Other key survey findings include:
- Curbing costs remains a strong focus. In FY 2012, 48 states implemented at least one new policy to control Medicaid costs, and 47 planned to do so in FY 2013. Provider rate restrictions were the most commonly reported cost containment strategy. However, with some improvement in the economy, some states were able to restore cuts or make targeted efforts in FY 2013 to boost provider rates and benefits. States also continue to expand community-based long term care through both traditional programs and also new options in the Affordable Care Act (ACA).
- Medicaid eligibility levels remained stable in most states, as the ACA maintenance of eligibility (MOE) provisions limited states from restricting Medicaid eligibility standards, methodologies or procedures. Despite tight budgets, 32 states made enhancements to eligibility standards and renewal processes, and 21 states have plans to do so in FY 2013.

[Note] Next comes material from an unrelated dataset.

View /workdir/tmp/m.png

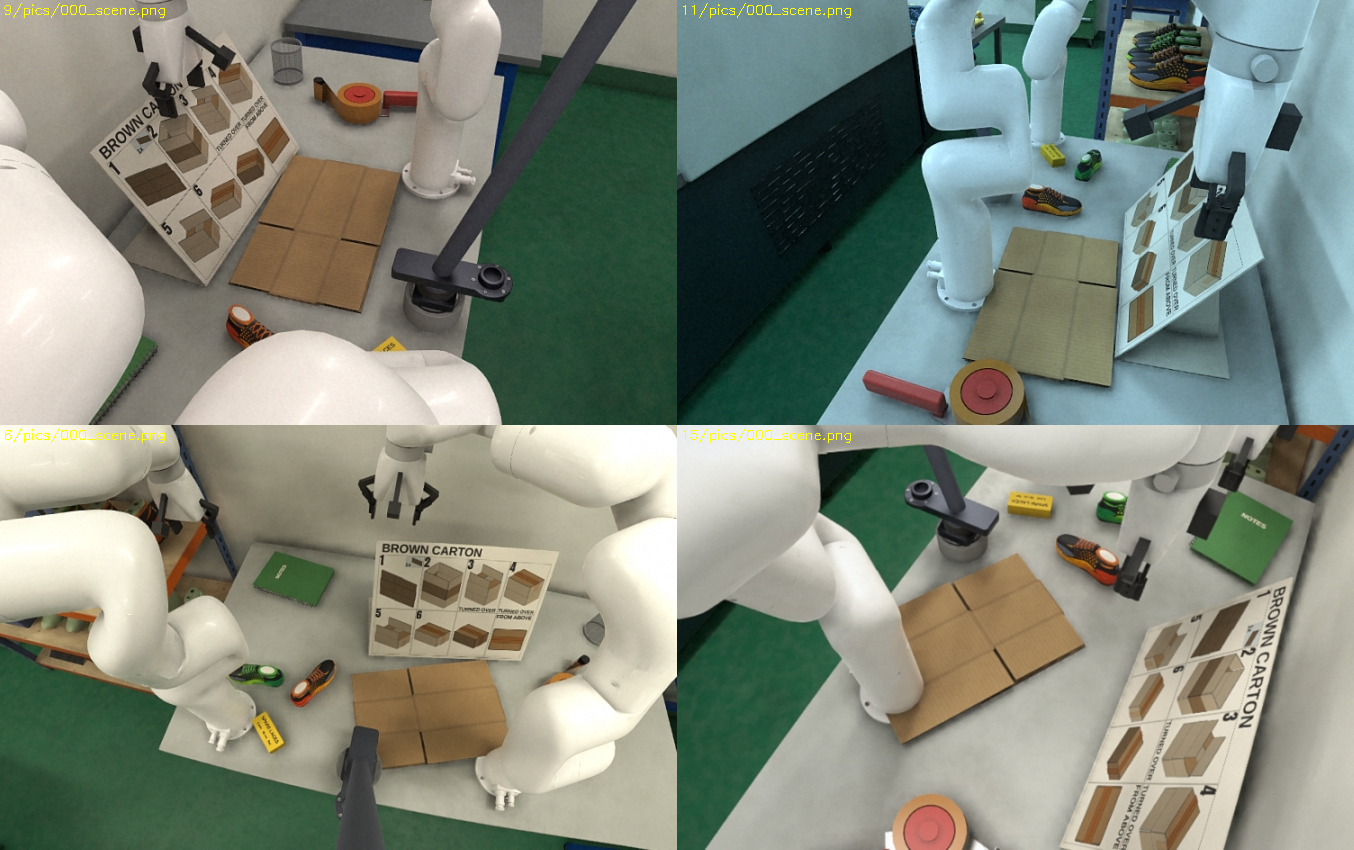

- Medicaid programs are engaged in a range of delivery system changes. Twenty states reported expanding their use of managed care in FY 2012, and over two-thirds of states plan to do so in FY 2013. In addition to managed care, states are moving ahead with care coordination strategies for persons with chronic conditions, including those dually eligible for Medicare and Medicaid, using health homes, patient-centered medical homes and other ways to improve care and outcomes.
- States continue to move ahead with efforts to implement the ACA. Nearly every state is in the process of upgrading eligibility systems. States are also making decisions about what type of Health Insurance Exchange will operate in their state as well as how to proceed with the Medicaid expansion. The recent Supreme Court decision effectively made the ACA’s Medicaid expansion optional for states, and for many states decisions about the expansion will hinge on the outcome of the elections in November as well as evaluations of the fiscal, political and health coverage impact of undertaking the expansion. States will also be watching to see if debate about federal deficit reduction results in reductions in federal financing or major structural changes to Medicaid.
The new survey, Medicaid Today; Preparing for Tomorrow: A Look at State Medicaid Program Spending, Enrollment and Policy Trends: Results from a 50-State Medicaid Budget Survey for State Fiscal Years 2012 and 2013, is available online.
The Kaiser Family Foundation, a leader in health policy analysis, health journalism and communication, is dedicated to filling the need for trusted, independent information on the major health issues facing our nation and its people. The Foundation is a non-profit private operating foundation, based in Menlo Park, California.
The Kaiser Commission on Medicaid and the Uninsured provides information and analysis on health care coverage and access for the low-income population, with a special focus on Medicaid’s role and coverage of the uninsured. Begun in 1991 and based in the Kaiser Family Foundation’s Washington, D.C. office, the Commission is the largest operating program of the Foundation. The Commission’s work is conducted by Foundation staff under the guidance of a bipartisan group of national leaders and experts in health care and public policy.